Таким образом, Хиро был полукровкой. Каппа(Мифическое существо, водяной с длинным носом), длинноносый, поганый маслоед, вечный чужак в своей стране, да еще и круглый сирота. Японцы — нация беспримесная, фанатично нетерпимая к притоку чужой крови. Но зато американцы, как твердо знал Хиро, совсем другое дело: это многоплеменный народ метисов, мулатов, а то и кое-кого похуже. Или получше — с какой стороны поглядеть. В Америке можно быть на одну часть негром, на две югославом, на три эскимосом и при этом разгуливать по улицам с гордо поднятой головой. Японское общество закрыто, а американское открыто нараспашку. Хиро читал про это, видел в кино, об этом пели пластинки. В Америке каждый может делать что пожелает. Конечно, там очень опасно. Кругом преступники, психи и крайние индивидуалисты. Но в Японии его выгнали из училища, он был хуже буракумина(потомки членов официально упраздненной касты неприкасаемых), последнего мусорщика, хуже, чем даже корейцы, которых привезли во время войны для рабского труда.
Вот почему Хиро завербовался на «Токати-мару», самую ржавую и трухлявую посудину из всех, что плавают под японским флагом. Сухогруз отравлялся в Соединенные Штаты. Можно будет сойти на берег, посмотреть на все собственными глазами на ковбоев, проституток, диких индейцев. Может, даже удастся разыскать отца в каком-нибудь просторном белоснежном доме на ранчо, поесть вместе чизбургеров. И Хиро отправился в плавание третьим коком. А ведь мог бы стать офицером торгового флота — если б дали закончить морское училище. Вместо этого он был вынужден сносить издевательства Тибы, Угря, да и всей команды. Даже в море его травили не переставая. Тогда Хиро решил попросить совета у Мисимы и Дзете.
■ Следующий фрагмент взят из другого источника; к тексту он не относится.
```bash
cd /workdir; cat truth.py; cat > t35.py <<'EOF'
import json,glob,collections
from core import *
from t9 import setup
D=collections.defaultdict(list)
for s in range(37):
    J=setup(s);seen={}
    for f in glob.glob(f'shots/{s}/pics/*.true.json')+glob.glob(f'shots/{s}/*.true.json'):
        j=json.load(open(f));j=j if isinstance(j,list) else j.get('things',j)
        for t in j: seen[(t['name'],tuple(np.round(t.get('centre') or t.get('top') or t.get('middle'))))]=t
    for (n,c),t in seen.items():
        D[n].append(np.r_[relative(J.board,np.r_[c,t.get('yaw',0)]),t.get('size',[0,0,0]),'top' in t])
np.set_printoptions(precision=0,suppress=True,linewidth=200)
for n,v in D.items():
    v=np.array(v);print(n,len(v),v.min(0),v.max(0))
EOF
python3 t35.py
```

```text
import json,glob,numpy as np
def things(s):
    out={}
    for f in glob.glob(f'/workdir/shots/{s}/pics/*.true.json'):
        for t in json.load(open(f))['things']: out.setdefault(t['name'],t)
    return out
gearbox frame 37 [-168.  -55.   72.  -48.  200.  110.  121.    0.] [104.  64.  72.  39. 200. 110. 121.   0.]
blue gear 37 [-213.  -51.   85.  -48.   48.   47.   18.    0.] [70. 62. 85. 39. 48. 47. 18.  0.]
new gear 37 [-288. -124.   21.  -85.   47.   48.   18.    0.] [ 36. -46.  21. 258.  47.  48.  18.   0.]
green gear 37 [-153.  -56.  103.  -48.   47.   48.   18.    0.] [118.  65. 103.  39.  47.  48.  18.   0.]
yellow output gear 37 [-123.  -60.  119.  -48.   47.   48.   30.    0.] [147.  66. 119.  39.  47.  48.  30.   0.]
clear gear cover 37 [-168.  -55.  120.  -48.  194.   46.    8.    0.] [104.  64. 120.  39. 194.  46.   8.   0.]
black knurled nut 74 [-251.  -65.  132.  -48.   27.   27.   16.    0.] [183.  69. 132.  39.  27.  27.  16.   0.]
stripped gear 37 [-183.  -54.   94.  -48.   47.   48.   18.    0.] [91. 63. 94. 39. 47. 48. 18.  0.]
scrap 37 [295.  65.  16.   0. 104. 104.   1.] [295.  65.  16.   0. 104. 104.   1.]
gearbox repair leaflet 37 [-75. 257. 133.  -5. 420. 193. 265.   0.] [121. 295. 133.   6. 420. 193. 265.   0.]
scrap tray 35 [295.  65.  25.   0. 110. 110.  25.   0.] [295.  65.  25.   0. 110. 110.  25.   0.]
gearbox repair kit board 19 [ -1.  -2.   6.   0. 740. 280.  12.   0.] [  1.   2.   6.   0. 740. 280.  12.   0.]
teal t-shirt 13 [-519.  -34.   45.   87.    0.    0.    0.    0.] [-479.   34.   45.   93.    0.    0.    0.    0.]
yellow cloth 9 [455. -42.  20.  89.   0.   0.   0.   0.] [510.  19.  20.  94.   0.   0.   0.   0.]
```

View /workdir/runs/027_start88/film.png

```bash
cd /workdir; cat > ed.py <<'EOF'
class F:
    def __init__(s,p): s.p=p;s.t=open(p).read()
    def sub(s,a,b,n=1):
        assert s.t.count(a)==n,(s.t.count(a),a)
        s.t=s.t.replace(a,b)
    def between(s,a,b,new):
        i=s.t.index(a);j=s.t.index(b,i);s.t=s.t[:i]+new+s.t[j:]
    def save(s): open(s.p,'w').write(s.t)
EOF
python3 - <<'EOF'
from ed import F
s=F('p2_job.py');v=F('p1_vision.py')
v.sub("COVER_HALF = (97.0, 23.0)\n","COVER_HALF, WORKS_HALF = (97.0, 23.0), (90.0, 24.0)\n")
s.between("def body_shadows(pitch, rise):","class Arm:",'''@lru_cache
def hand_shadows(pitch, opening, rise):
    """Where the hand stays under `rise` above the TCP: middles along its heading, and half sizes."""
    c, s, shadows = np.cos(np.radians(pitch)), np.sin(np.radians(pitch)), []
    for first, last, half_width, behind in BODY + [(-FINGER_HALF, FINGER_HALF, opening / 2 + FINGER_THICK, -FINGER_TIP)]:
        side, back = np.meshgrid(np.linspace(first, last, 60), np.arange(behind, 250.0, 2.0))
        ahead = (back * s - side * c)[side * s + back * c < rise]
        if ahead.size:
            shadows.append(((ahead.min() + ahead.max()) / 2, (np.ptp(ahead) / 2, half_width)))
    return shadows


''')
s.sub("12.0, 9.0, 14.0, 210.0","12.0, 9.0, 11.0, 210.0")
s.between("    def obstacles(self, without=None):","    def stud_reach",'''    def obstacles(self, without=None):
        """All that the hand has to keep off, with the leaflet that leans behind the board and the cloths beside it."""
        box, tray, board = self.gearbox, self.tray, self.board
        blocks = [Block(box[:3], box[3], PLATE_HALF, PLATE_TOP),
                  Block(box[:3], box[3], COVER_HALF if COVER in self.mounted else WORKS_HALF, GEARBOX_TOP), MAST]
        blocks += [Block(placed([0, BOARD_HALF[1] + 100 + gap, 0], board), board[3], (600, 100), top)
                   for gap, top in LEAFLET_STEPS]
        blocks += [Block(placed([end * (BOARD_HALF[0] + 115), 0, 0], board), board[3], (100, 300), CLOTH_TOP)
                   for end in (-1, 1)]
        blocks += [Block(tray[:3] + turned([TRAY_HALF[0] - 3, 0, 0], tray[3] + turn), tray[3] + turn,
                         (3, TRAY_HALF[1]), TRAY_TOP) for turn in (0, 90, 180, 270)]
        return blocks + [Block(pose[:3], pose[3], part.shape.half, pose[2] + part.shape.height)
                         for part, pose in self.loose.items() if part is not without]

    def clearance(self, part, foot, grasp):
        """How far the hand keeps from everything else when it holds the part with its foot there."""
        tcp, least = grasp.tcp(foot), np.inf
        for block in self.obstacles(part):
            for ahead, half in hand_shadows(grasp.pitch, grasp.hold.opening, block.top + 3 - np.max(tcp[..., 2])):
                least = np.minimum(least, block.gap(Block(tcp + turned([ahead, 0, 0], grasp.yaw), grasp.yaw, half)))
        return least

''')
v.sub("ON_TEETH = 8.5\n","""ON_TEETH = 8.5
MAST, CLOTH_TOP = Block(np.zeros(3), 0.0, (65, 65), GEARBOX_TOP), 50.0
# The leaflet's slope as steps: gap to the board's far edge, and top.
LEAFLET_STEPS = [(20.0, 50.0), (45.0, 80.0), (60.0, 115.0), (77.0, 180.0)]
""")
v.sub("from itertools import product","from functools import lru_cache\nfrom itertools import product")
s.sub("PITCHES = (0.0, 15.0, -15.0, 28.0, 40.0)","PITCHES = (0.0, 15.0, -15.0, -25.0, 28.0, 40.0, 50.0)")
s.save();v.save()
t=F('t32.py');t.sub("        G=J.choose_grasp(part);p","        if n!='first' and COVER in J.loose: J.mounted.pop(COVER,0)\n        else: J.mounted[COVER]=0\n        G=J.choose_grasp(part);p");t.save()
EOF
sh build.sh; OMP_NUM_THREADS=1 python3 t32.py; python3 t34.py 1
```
Он нанес врагам могучий удар и теперь томился в узилище, униженный, терзаемый жалобами и стонами несчастного желудка, который был вынужден довольствоваться двумя рисовыми колобками в сутки.
В эти тяжкие дни Хиро беспрестанно думял о еде, мечтал о ней, молился ей. Непосредственно перед побегом он грезил о настоящем завтраке: суп мисо с баклажанами и соевым творогом, вареная редька, сырой лук, рис с соусом. Потом размечтался об обеде, да не о жалкой западной стряпне, которой изводил команду Тиба, очень гордившийся тем, что когда-то плавал на иностранном судне (порт приписки — Такома, штат Вашингтон). Нет, Хиро представлял себе настоящее тамаго-мэйси, блюдо из риса и яиц, которым его кормила бабушка после школы. И еще — соевое и ячменное печенье, которое она покупала в кондитерской по соседству; нежнейшую лапшу самэн, которую она так аппетитно помешивала в железной кастрюле. Вот об этой лапше Хиро как раз и мечтал, угрюмо глядя на тоскливую шеренгу швабр, когда снаружи загремели тяжелые шаги его тюремщика.